Já as mulheres continuam a receber apenas cerca de 28% dos ganhos do trabalho mundial, trabalhando mais horas do que os homens e mantendo-se como a mão-de-obra invisível que subsidia a economia global.

Por fim, esta concentração extrema de recursos está a corroer a democracia. Os autores alertam para o surgimento de um sistema partidário de elites múltiplas. A do dinheiro, mais à direita, influencia a política com o seu capital. A do saber, mais à esquerda, já afastada da classe operária, influencia-a com o seu prestígio. Juntas, dividem o domínio político. Sem voz nas urnas e sem euros na carteira, aos trabalhadores resta a exclusão.

Um pedido ao Pai Natal

No dia 25 de Dezembro, perante a realidade exposta pela ciência, se realmente importa honrar o espírito cristão, a verdadeira mensagem talvez não esteja apenas na caridade, mas na coragem de questionar por que razão a alguns sobra tanto, enquanto a tantos falta o essencial.

Se é mais fácil um camelo passar pelo buraco de uma agulha, cabe aos comuns, aos profissionais liberais e autónomos, aos professores e estudantes, aos médicos e enfermeiros, aos assistentes operacionais, trabalhadores do comércio e dos serviços, agricultores, pescadores e motoristas, aos advogados, magistrados, funcionários públicos, engenheiros, arquitectos, jornalistas, aos pequenos empresários, seus operários e a tantos outros – essa grande maioria, afinal – serem bastião da justiça na terra, em busca de mudança, da taxação das grandes fortunas e de uma verdadeira distribuição de renda.

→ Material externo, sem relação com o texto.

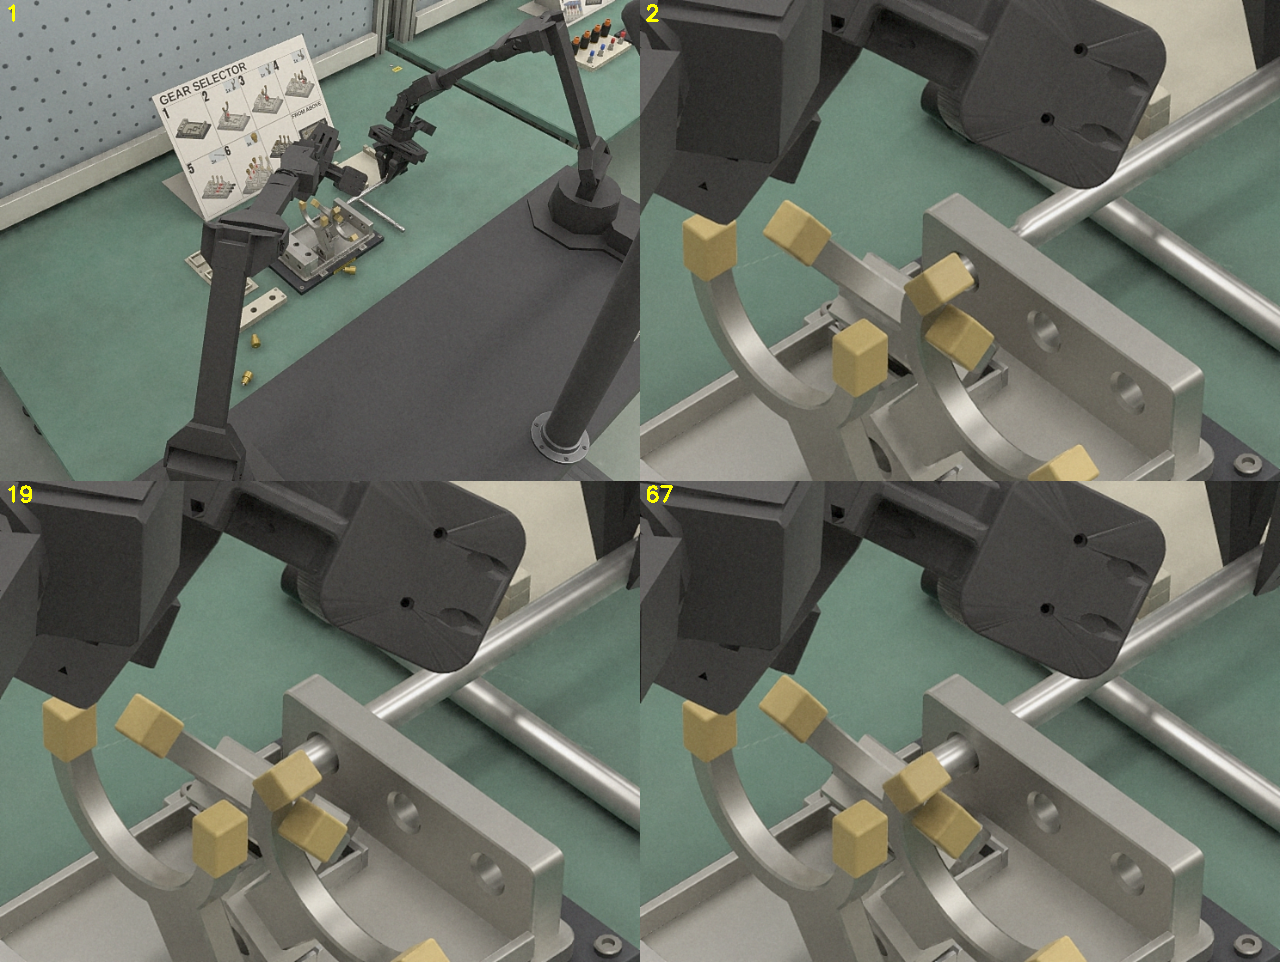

Seja ele o Messias ou apenas um sábio, aquele que um dia andou pela Galileia nos ensinou que quem procura os seus próprios interesses nunca terá a vida verdadeira. Ele não veio trazer a paz, mas a espada. Essa mesma que pode ser usada para repartir o pão do mundo e reduzir uma desigualdade que deveria perturbar o sono de qualquer boa alma neste Natal.